Arizona State University's five Phoenix-metro campuses, the University of Arizona Phoenix medical and law campus, and the ten Maricopa Community College locations collectively represent one of the largest public education building inventories in the Southwest. Roofing work on education campuses requires summer scheduling, prevailing wage compliance, and facilities coordination across large, complex building portfolios.
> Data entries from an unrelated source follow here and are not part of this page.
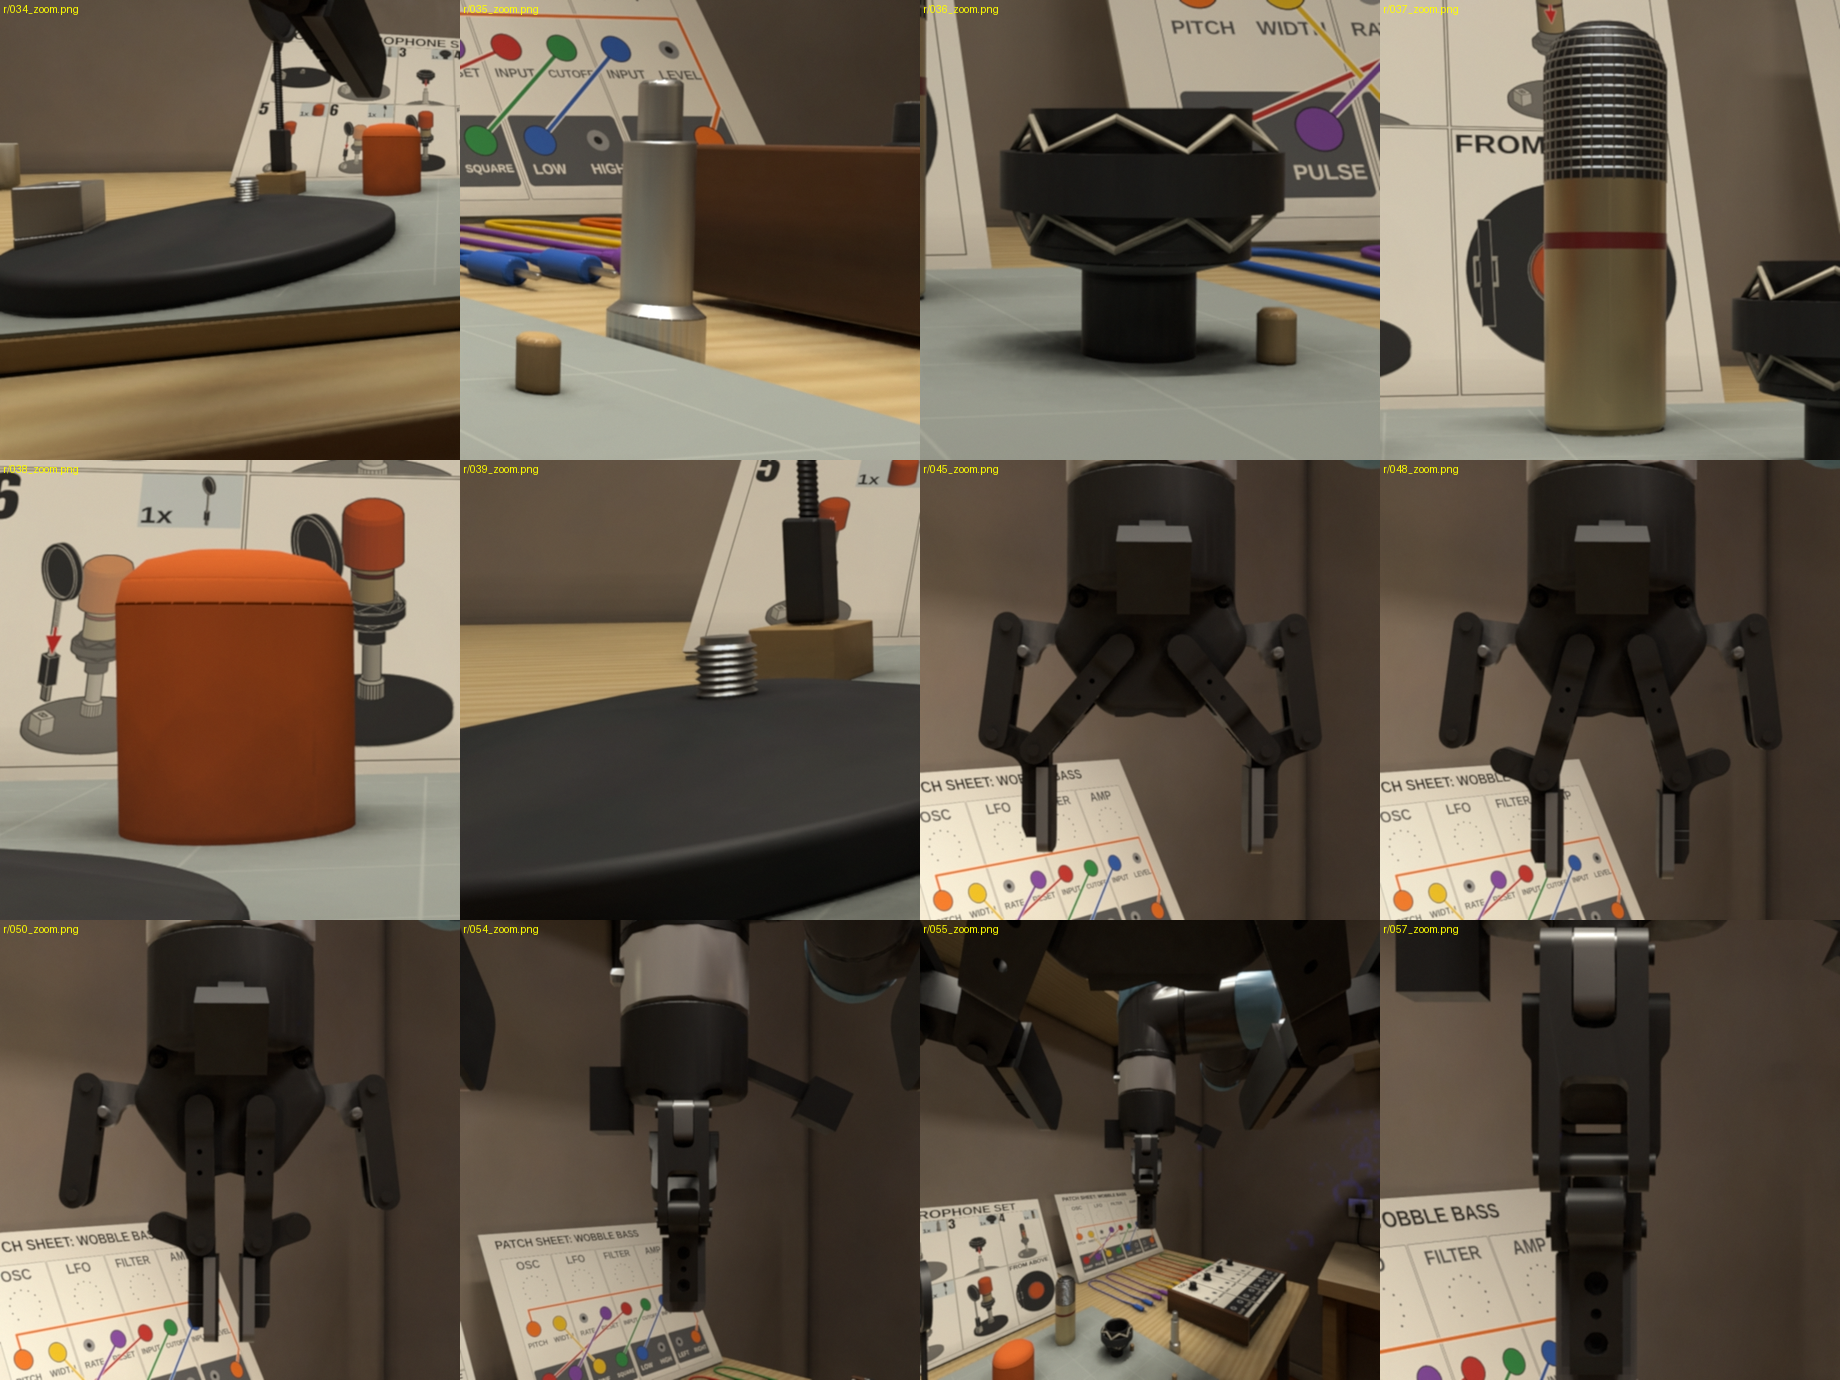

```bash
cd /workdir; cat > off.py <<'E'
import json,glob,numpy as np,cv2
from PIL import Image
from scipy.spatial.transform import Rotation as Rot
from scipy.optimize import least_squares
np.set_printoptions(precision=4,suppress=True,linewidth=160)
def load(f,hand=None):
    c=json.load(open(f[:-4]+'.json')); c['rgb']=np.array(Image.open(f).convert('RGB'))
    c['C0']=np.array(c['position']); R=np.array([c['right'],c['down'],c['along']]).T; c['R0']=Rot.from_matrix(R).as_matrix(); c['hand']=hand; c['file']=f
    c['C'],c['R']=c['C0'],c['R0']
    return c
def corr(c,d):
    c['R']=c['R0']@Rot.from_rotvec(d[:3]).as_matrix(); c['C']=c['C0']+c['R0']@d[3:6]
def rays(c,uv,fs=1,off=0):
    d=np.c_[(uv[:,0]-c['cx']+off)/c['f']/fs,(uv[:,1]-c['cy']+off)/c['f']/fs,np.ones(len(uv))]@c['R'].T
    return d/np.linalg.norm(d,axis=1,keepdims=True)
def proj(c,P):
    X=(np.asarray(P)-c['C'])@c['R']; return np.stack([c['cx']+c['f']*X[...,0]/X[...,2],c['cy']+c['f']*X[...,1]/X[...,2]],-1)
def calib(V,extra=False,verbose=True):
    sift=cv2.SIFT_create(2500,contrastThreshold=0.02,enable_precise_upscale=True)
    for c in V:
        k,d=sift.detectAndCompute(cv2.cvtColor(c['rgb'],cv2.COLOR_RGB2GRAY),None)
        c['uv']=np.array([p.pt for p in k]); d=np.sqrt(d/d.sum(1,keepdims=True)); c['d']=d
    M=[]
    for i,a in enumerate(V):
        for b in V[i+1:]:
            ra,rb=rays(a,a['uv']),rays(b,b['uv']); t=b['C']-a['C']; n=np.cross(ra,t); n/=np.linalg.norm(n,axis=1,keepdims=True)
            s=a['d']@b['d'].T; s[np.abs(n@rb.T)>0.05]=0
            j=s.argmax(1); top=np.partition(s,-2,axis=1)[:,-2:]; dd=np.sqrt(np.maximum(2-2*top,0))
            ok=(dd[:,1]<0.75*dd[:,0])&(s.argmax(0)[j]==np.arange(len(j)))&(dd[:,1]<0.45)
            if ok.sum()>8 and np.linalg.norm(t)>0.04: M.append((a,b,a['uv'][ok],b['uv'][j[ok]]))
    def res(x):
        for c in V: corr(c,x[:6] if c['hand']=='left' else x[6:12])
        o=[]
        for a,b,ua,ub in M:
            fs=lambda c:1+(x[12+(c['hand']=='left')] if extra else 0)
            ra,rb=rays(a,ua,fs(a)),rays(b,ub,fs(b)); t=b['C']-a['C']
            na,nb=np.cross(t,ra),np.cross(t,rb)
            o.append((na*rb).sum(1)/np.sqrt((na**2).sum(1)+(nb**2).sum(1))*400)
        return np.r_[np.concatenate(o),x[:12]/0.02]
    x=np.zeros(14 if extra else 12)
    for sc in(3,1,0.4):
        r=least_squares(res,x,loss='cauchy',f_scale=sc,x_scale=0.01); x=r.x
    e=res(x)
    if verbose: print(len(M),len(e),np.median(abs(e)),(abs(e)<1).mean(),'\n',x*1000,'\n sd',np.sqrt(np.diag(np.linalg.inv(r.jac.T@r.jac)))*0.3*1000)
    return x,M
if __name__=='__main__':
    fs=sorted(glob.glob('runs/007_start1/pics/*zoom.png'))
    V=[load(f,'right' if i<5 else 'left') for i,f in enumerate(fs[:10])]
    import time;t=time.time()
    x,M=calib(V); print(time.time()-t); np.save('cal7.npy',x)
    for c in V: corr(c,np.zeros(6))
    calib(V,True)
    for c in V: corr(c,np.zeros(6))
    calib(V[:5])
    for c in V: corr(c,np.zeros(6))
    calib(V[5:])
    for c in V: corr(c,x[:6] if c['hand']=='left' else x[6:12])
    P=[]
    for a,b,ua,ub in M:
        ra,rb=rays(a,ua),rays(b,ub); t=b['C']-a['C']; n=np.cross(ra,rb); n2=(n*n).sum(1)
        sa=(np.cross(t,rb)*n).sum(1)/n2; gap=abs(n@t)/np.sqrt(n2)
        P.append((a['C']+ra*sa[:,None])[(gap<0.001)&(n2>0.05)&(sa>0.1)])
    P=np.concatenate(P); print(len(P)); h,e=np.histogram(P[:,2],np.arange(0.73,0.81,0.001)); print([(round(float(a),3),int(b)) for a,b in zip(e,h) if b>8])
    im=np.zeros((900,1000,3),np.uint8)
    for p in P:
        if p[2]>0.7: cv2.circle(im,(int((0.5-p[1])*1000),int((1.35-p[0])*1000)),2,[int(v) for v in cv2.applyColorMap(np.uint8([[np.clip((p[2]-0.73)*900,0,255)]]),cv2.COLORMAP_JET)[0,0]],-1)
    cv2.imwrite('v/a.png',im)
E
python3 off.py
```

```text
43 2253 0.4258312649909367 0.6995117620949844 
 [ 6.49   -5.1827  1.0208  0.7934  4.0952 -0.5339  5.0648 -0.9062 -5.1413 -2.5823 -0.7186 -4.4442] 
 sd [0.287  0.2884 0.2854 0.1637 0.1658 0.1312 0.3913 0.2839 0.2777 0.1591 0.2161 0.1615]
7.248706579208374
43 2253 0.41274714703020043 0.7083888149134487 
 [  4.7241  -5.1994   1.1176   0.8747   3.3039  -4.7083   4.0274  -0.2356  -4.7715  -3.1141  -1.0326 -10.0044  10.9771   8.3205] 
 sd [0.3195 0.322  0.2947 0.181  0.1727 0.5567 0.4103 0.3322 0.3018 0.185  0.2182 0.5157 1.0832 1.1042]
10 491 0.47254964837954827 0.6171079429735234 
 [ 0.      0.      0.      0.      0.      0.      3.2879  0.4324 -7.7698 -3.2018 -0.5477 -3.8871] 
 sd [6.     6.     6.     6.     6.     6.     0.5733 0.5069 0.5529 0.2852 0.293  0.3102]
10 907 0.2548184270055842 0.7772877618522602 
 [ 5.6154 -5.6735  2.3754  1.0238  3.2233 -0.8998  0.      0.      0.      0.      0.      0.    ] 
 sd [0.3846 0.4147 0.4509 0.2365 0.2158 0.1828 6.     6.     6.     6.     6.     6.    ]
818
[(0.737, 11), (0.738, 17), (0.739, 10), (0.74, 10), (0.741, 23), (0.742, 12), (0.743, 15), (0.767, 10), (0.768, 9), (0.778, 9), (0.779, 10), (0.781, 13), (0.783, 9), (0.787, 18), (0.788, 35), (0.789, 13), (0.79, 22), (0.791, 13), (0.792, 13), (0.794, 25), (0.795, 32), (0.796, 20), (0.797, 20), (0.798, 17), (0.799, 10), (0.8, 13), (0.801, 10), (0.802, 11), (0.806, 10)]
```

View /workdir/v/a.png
Arizona State University operates campuses in Tempe, Phoenix, Mesa Polytechnic, West Valley (Glendale), and downtown Phoenix - the ASU , the Honors College and the School of Sustainability buildings, the Biodesign Institute, the university's research park in Tempe, and the growing downtown Phoenix campus centered on the Cronkite School of Journalism and the Sandra Day O'Connor College of Law. The University of Arizona's Phoenix Biomedical Campus on 7th Street serves the medical, pharmacy, and law programs. The Maricopa Community College District operates ten separate college campuses across Maricopa County - Mesa Community College, GateWay Community College, Phoenix College, Glendale Community College, Chandler-Gilbert Community College, and others - each with independent facilities management and capital budgets but coordinated through the MCCCD's central facilities office.

Education facilities present a calendar-driven roofing opportunity that aligns well with Phoenix's climate: the academic-year break from May through August is also Phoenix's pre-monsoon and monsoon window, creating a production calendar where large-scale replacement work proceeds during reduced campus occupancy and the weather is at its most demanding. Summer roofing on Arizona university and college campuses is the primary production window - and it requires contractors who can run early-morning crews efficiently in 100-plus-degree ambient temperatures.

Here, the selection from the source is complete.